A microcontroller contains one or more CPUs
(processor cores) along with memory and
programmable input/output peripherals.
Program memory in the form of Ferroelectric
RAM or OTP ROM is also often included on
chip, as well as a small amount of RAM.
5. Working
• The SensiNet® Services Gateway is a powerful appliance based on the
Intel® Atom ™ processor and provides network management, user
interface, data logging, trending, alarming and communications without any
complicated software to install. A standard browser and network connection
is all that’s required to access and configure the system. The GWAY-2100
also operates as stand-alone data logger with real time views, trending and
e-mail alerts.
6. Classification Of Routing
Protocols
Routing techniques are required for sending data between sensor nodes an
the base stations for communication.
Routing Protocols can be classified :
• Based on Mode of functioning and type of target applications into Proactive,
Reactive and Hybrid.
• Based on Participation style of the nodes into as Direct Communication, Flat
and Clustering Protocols .
• Depending on the Network Structure as Hierarchical, Data Centric and
Location based
7. Direct Communication, Flat and
Clustering Protocols
• In Direct Communication Protocols, any node can send information to the
BS directly.
• When this is applied in a very large network, the energy of sensor nodes
may be drained quickly.
• Its scalability is very small.
• SPIN is an example of this type of protocol.

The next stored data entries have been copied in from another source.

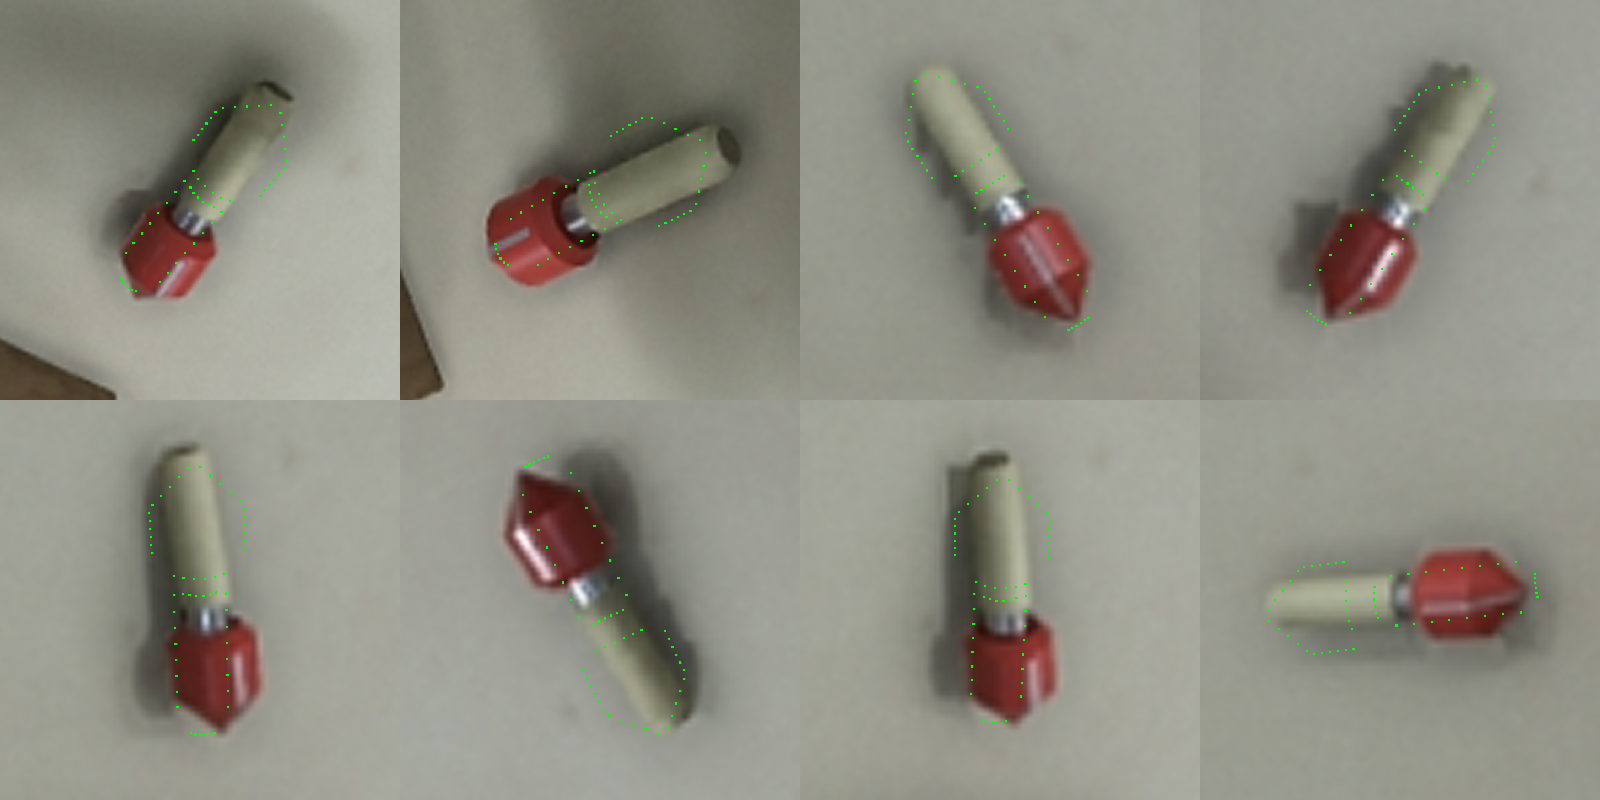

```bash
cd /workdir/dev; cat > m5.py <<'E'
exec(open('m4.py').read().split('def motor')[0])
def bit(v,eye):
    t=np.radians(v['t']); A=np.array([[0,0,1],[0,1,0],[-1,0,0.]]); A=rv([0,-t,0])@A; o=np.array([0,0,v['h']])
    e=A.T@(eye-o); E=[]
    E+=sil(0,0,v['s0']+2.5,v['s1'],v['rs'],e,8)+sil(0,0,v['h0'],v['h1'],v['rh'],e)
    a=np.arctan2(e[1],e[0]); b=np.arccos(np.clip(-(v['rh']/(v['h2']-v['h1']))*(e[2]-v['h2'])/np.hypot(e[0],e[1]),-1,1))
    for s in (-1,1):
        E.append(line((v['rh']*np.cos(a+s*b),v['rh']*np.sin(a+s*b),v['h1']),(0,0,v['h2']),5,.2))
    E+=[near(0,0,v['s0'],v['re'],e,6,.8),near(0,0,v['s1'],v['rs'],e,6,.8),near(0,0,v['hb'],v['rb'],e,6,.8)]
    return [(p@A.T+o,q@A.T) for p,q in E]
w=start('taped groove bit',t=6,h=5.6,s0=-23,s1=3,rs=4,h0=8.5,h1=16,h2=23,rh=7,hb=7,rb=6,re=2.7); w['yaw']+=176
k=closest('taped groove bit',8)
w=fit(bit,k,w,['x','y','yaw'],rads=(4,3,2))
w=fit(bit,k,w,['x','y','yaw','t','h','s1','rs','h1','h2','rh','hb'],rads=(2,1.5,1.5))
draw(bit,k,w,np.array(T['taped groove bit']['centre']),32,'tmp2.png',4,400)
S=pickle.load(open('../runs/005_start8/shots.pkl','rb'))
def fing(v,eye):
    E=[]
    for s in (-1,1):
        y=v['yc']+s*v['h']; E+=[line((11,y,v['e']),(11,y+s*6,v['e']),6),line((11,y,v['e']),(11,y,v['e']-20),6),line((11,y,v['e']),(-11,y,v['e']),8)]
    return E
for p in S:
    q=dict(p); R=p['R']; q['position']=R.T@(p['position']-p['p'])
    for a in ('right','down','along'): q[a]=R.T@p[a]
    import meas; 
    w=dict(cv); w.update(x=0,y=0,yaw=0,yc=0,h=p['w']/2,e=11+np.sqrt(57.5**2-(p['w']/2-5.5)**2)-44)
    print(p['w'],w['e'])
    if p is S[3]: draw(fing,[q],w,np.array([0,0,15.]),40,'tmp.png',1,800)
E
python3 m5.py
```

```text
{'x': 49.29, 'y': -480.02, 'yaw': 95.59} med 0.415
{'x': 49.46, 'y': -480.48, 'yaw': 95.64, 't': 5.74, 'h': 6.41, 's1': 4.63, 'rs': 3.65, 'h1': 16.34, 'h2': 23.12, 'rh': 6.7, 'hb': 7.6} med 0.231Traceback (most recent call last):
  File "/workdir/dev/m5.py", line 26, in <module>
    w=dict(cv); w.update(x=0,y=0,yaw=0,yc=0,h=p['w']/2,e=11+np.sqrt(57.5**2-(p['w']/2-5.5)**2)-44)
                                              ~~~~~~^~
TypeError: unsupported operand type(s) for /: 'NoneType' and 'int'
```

• In the case of Flat Protocols, if any node needs to transmit data, it first
searches for a valid route to the BS and then transmits the data. Nodes
around the base station may drain their energy quickly.
• Its scalability is average.
• Rumor Routing is an example of this type of protocol.
• According to the clustering protocol, the total area is divided into numbers of
clusters.
• Each and every cluster has a cluster head (CH) and this cluster head
directly communicates with the BS.
• All nodes in a cluster send their data to their corresponding Cluster Head.
• The Threshold sensitive Energy Efficient sensor Network (TEEN) is an
example of a clustering protocol.
8. Advantage/Disadvantage
Advantages
• Wireless sensor networks are used in those harsh and hostile environments where
wired networks can't be deployed. For example in a forest, wireless sensor nodes are
dropped from the air because going down there and deploying a wired setup is not
possible.
• Another advantage is that the wireless sensor networks are scalable. That is why they
are actively being used in applications such as Structural Health Monitoring where
there is a need of dense deployment and with a dense wired set up, it may lead to a
chaos at the time of deployment. Moreover a dense wired set up will prove to be very
costly. On the other hand, wireless sensor nodes can easily be deployed without any
hustle.
Disadvantages
• Limited computation and communication resources are the only disadvantages in
wireless sensor networks. They have limited battery power, limited storage and
computation capabilities, prone to the security attacks and have limited bandwidth to
communicate.
• Less but still human interaction is their.
• Despite of the above disadvantages, sensor networks are being used widely and
considered to be the backbone of the phenomenon we call “Internet of Things”.